NYT says Tech is Changing our Brains, but What About our Language?

Posted on August 26, 2010. Filed under: JumpPost, startups, venture capital | Tags: , , , |

Our language is changing.  Words like “OMG,” “LOL” and “TTYL” that were spawned within a digital environment out of constraints translating verbal thoughts into online communication (the primary constraint being effort of typing), have somehow managed to cross the chasm from internet vernacular into physical world verbal communication.  They have taken on a meaning that is distinct from the longer string of words which they were created to represent, and we have recognized them as enhancements in our person-to-person communication.  They describe a concept, or feeling, or action that is more applicable to a given use case than any combination of letters and sounds that existed prior to their creation, and thus they have penetrated our lexicon.

The words “Text” and “cloud” have existed for centuries, but have taken alternate meanings in light of our relationship and engagement with technologies like SMS and Data.  The phrase “text me” (or the use of text as a verb) alone, occurs in a frequency that I’m guessing has supplanted any other definition as the primary use of the word if we are measuring by volume utterance across contexts.  “Cloud” on the other hand, as a reference to hosted data storage has penetrated small circles of tech-savvy consumers, but it may be 3, 5, or 10 years before general population’s concept of “the cloud” grows to the point where this usage will truly enhance our day to day experience in a way that is competitive with the value derived from describing a puffy white object that holds rain in the sky.

What I find fascinating, is that while our relationship with the internet and technology more broadly is redefining how we communicate with each other in it’s absence (changing our offline language structures), I do not see the same language change in our non-verbal communication patterns.  Where did the “thumbs up” come from and how did it grow to represent approval or “good job.”  How did a forefinger and a thumb come to signal “ok?”  Was that a crossover from sign language which developed an application that was worthy of general population usage (like OMG, or LOL)?  That would be an instance of a language created through a set of constraints (hearing impairment) penetrating a non-constrained environment.  What about a wink or a smile, or any of the other physical gestures that countless online companies have tried to recreate on the web (Facebook poke, digital gifting, etc…)?  We spend an increasing volume of our time with head tilted downward, eyes on screen, two thumbs on mobile device.  Is there really not a set of non-verbal gestures that recognizes or applies to the fact that at any given moment 20-30% of the people we are surrounded by are engaged in this physical position and action?  What about prompts for people to take this position when they are not in it?

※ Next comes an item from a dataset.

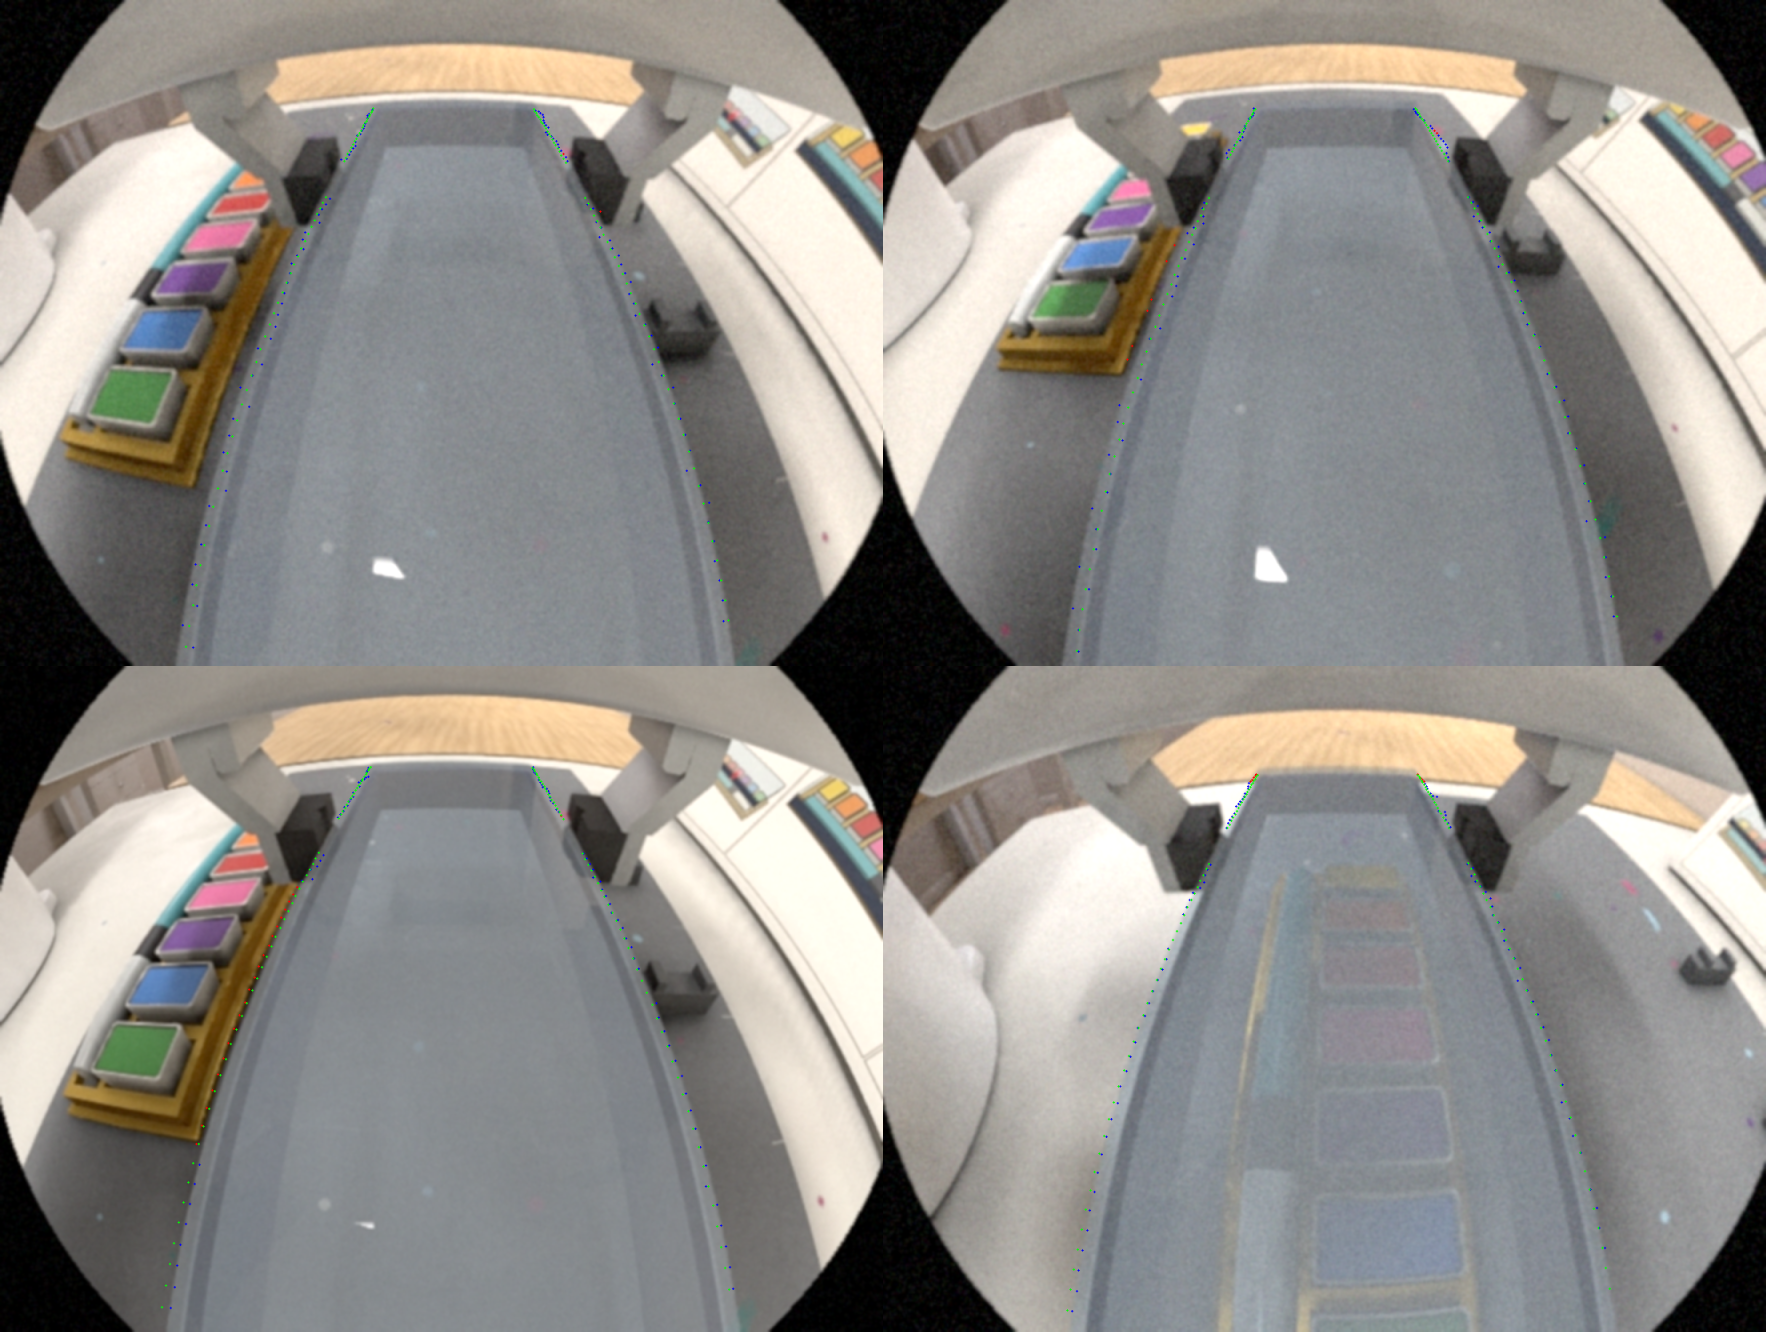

The reason I ask how these physical gestures came into prominence, is because I see a new set of constraints in our communication for which adaptation of our physical non-verbal communication would strongly enhance our experience.  Specifically, there is a set of use cases around real time mobile communications with people in physical proximity that requires multi-person synchronous or asynchronous engagement with an application or technology.  The best way I can think of to open up that use case is to graft these applications to physical world non-verbal gestures (either existent or new).  And what I don’t know is whether this type of communication is so slow to adapt that we shouldn’t even bother exploring it??  Anyone studied this?  Isn’t linguistics a major in college?  I’ll take you to good dinner if you can educate me here.  And if you happen to be Product/UX minded, we can even splurge on dessert.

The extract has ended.